Akdeniz Diyetinin Sağlık Üzerine Etkisi;
- Akdeniz diyeti, bitkisel kaynaklı besinlerin daha çok yer aldığı geleneksel bir beslenme şeklini temsil etmektedir.
- Meyveler ve sebzeler, lif, karotenoidler (renk verici pigmentler), antioksidanlar, flavonoidler ve diğer tanımlanmamış bileşikler dahil olmak üzere birçok besin ve fitokimyasal içerir.
- Erişkinlerde beslenmenin, sağlıklı yaşlanmada, hastalık riskini azaltmada ve yaşam kalitesini iyileştirmede önemli bir rol oynadığını göstermektedir.

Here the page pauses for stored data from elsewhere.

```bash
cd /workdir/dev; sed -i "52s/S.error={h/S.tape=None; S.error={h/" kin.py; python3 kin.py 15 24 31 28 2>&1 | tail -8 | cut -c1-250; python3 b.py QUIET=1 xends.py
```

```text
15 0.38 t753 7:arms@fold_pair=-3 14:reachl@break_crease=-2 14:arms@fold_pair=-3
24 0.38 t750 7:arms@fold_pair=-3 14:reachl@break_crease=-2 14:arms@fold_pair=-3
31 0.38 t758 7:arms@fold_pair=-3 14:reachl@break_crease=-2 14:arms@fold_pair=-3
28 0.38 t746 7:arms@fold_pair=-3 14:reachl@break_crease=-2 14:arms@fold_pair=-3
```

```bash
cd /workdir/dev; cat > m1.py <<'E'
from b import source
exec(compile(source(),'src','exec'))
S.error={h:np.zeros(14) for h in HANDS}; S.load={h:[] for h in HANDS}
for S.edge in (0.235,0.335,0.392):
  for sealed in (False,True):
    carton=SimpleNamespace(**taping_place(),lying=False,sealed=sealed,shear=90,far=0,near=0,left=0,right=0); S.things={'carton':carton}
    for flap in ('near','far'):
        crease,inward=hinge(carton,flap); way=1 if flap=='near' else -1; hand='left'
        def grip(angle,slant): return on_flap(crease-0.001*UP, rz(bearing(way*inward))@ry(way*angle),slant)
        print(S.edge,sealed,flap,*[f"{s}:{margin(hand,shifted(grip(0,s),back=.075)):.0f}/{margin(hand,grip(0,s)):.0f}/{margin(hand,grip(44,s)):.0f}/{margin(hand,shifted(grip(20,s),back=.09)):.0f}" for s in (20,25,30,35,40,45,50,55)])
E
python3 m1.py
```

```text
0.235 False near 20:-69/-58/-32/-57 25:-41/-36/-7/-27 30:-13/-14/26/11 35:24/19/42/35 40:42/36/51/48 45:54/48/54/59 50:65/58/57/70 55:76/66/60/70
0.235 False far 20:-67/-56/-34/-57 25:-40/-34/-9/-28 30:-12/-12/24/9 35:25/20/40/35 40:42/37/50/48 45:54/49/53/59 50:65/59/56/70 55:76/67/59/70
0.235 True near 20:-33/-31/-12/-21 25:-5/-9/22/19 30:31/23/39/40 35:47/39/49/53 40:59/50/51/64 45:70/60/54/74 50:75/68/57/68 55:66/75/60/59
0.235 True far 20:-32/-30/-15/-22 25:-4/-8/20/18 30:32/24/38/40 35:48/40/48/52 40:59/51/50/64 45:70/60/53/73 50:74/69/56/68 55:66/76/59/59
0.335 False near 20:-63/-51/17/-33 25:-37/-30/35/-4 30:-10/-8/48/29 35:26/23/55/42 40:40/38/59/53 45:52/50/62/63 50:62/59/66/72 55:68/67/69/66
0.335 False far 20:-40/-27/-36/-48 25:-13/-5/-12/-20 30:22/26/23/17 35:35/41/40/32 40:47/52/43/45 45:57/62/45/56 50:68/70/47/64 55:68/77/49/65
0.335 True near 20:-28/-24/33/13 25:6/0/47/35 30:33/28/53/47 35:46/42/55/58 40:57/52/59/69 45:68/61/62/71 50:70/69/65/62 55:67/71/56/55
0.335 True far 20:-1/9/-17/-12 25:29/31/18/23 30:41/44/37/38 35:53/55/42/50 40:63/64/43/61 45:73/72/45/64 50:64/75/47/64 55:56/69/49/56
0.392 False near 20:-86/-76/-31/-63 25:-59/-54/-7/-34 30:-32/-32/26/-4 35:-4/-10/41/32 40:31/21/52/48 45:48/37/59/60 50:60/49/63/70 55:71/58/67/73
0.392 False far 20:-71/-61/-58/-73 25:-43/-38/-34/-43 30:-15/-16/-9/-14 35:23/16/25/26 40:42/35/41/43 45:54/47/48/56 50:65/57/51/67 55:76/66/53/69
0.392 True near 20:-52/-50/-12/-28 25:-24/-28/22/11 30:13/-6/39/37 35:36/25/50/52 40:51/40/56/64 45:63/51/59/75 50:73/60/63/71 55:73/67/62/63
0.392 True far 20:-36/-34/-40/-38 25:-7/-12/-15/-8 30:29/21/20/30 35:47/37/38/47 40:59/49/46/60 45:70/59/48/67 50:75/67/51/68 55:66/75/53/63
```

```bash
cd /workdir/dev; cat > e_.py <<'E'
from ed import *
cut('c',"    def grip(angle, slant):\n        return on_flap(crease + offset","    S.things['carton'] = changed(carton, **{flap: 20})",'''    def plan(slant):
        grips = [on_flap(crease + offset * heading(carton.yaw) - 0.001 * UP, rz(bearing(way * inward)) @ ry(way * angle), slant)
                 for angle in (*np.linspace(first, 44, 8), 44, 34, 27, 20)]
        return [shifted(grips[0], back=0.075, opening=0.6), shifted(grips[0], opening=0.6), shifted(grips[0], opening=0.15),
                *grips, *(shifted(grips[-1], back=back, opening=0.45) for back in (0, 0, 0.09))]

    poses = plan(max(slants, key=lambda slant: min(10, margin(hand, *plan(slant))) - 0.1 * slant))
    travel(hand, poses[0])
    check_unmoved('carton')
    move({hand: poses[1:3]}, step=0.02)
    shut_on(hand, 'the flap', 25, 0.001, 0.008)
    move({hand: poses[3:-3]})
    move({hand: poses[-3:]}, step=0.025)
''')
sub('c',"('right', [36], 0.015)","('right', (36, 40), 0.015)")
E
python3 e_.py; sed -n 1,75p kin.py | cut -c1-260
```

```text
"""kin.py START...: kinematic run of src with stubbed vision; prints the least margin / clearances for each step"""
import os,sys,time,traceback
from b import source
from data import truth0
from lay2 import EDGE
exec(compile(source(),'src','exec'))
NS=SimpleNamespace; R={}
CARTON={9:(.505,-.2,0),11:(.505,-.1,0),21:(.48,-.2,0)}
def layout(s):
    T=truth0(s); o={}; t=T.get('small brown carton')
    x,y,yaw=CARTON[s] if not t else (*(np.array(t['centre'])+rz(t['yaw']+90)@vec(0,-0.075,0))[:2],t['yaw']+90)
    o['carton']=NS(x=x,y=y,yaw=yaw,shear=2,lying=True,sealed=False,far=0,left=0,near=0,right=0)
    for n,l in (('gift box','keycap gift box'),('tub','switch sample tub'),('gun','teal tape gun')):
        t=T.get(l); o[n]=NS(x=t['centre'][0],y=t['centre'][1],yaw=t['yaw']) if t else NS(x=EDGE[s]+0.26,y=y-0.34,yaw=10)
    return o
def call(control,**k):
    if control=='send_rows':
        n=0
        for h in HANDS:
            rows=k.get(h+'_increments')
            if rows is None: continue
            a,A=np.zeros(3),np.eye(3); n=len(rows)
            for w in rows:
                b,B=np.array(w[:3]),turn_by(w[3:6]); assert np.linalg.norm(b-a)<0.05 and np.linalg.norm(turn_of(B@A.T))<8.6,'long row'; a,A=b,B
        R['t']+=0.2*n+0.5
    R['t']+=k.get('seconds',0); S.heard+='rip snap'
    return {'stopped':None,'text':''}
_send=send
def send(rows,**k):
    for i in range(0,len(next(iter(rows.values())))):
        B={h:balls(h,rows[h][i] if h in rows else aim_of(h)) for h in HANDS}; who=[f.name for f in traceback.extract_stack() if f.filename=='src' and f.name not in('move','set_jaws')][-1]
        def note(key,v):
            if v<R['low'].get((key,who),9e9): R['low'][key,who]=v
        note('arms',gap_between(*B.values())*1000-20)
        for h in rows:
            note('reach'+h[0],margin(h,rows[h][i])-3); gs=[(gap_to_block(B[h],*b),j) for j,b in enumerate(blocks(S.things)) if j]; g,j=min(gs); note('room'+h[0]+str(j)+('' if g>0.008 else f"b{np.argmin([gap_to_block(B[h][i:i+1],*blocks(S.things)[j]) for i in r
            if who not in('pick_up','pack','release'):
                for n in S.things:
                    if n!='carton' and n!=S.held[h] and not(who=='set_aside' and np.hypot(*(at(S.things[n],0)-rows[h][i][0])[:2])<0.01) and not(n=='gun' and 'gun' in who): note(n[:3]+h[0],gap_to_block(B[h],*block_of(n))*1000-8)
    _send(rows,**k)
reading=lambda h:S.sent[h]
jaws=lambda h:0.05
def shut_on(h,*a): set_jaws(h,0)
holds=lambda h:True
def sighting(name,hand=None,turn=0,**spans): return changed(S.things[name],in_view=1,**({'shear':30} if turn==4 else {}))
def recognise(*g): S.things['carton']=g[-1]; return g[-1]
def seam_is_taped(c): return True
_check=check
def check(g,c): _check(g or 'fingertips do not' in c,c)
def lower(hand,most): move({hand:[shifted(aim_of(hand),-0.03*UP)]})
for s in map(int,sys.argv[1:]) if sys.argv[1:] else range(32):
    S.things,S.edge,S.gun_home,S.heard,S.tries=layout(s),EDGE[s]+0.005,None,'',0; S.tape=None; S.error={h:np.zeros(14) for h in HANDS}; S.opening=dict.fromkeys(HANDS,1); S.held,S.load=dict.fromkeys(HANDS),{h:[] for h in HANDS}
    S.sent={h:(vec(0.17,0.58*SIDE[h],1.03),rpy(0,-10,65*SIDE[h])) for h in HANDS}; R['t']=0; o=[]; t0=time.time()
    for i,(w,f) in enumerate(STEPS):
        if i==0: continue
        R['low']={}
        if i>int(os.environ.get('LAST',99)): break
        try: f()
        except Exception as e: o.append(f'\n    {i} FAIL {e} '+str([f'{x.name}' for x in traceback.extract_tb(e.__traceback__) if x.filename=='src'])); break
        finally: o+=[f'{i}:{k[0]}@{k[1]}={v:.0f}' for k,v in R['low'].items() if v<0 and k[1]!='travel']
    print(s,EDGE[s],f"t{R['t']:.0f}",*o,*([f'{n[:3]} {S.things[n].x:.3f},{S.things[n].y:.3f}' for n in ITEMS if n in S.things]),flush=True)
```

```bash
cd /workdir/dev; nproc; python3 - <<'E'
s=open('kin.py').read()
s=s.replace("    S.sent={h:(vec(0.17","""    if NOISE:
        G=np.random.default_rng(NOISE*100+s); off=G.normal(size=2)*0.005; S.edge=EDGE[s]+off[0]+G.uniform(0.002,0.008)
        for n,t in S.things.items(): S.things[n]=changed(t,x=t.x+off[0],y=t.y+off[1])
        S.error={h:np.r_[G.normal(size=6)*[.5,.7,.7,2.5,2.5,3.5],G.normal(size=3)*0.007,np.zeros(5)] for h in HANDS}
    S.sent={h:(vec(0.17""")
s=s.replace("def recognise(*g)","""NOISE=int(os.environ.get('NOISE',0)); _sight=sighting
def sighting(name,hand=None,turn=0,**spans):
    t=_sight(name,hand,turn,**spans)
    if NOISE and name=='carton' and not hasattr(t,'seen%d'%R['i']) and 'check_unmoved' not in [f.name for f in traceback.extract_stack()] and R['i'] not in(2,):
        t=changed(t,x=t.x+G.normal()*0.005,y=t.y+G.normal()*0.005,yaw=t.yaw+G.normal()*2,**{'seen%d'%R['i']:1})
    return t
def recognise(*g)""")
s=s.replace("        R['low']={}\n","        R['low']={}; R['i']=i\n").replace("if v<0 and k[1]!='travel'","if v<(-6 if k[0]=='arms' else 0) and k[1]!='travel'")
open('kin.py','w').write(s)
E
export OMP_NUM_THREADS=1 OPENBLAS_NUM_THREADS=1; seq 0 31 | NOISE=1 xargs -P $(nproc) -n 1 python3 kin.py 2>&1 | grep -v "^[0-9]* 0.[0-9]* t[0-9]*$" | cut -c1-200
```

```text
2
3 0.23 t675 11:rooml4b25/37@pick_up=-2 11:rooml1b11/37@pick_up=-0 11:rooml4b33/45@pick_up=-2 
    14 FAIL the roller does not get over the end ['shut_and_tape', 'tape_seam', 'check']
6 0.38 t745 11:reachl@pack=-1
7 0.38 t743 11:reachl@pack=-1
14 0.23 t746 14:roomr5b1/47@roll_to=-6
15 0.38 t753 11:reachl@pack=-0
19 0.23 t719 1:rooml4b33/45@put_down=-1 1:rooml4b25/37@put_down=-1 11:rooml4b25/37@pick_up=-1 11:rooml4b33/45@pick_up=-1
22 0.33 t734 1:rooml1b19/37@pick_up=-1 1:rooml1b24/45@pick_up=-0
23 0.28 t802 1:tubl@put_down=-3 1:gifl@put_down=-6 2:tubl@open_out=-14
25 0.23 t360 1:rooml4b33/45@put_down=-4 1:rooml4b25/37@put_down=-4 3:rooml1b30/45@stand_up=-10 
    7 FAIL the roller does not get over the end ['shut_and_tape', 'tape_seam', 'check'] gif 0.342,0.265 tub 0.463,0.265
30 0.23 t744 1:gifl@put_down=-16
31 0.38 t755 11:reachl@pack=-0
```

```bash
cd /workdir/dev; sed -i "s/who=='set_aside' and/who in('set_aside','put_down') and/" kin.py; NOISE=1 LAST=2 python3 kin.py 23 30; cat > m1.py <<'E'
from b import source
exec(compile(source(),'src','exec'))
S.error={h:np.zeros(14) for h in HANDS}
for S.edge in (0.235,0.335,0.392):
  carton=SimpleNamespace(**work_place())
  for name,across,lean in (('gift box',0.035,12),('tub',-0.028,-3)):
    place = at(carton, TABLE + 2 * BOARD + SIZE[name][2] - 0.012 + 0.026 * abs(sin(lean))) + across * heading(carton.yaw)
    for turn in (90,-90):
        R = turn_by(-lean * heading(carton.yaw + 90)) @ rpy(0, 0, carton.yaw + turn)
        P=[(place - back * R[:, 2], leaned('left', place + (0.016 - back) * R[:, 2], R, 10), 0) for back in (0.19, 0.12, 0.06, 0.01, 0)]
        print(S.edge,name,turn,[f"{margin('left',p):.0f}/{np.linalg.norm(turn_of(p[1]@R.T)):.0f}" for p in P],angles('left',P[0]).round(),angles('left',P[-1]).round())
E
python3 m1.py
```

- Zeytinyağının koroner kalp hastalığının, bilişsel bozukluğun, çeşitli kanser türlerinin ve metabolik hastalıkların önlenmesinde, büyük ölçüde tekli doymamış yağ asitleri (zeytin ve kanola yağları, kabuklu yemişler (fındık, fıstık, ceviz) kabuklu yemiş yağları (yer fıstığı ve badem yağları gibi), avokado)) ve polifenolik bileşiklerin yüksek düzeylerine (yaban mersini, çilek, ahududu, turunçgiller, üzüm, dut, kiraz, elma, erik, böğürtlen ve birçok meyve, yer fıstığı, soya fasülyesi vb.) atfedilebildiğini göstermektedir.
- Akdeniz diyeti ile koroner kalp hastalığı, siroz, tip 2 diyabet, obezite ve kanser riskini azaltılabileceği belirtilmektedir. Akdeniz diyetinin koruyucu etkileri, besinler ile vücuda alınan posa, doymamış yağ asitleri, biyoaktif bileşenler, antioksidanlar ile ortaya çıkmaktadır.
- Yaşlı bireylerde koroner kalp hastalığı gibi kronik hastalık riski fazladır. Trombotik inme, metabolik sendrom ve diyabet, kognitif bozukluk ve kanser riskleri akdeniz diyet modeline uygun olarak yaşam boyu sağlıklı beslenme alışkanlıkları ile azaltılabilir ve hatta önlenebilir.
- Kanıtlar, akdeniz diyetinin bilişsel gerileme ve Alzheimer hastalığının daha düşük bir insidansı ile ilişkili olduğunu göstermektedir.
- Akdeniz ve sağlıklı beslenme kalıplarının kalça kırıklarından korunma sağladığı da ileri sürmüştür; yüksek antioksidan değeri olan (örn; fındık, koyu yeşil sebzeler ve tam tahıllar) meyveler, sebzeler ve gıdalar açısından zengin diyetler, osteoporoz ve kırıkların önlenmesinde önemli bir role sahiptir.
- Fermente süt ürünleri (yoğurt gibi) osteoporozdan etkilenen insanlar için ideal gıdalar gibi görünmektedir, çünkü bunlar sadece kalsiyum ve protein açısından zengin değil aynı zamanda prebiyotik ve probiyotikler için de önemli etkide rol oynamaktadır.
- Düzenli ve ılımlı şarap tüketiminin kardiyovasküler hastalıklar, diabetes mellitus, metabolik bozukluklar, kognitif bozukluklar, osteoporoz ve kanser riskinin azaltılması üzerinde koruyucu etkisi olduğu gösterilmiştir.
Akdeniz diyeti insan sağlığının korunması açısından çok önemli bir beslenme biçimidir. Türk halkının damak tadına uygunluğu ön plandadır.
UYARI: Bu makale yalnızca bilgilendirme amaçlı yazılmıştır. Beslenme tedavisi kişiye özeldir. Hangi diyet türünün sizin için uygun olduğuna tıbbi durumunuz, beslenme şekliniz, sosyal yaşantınız vb. daha birçok etken göz önünde bulundurularak bir Beslenme uzmanı (Diyetisyen) tarafından karar verilmelidir.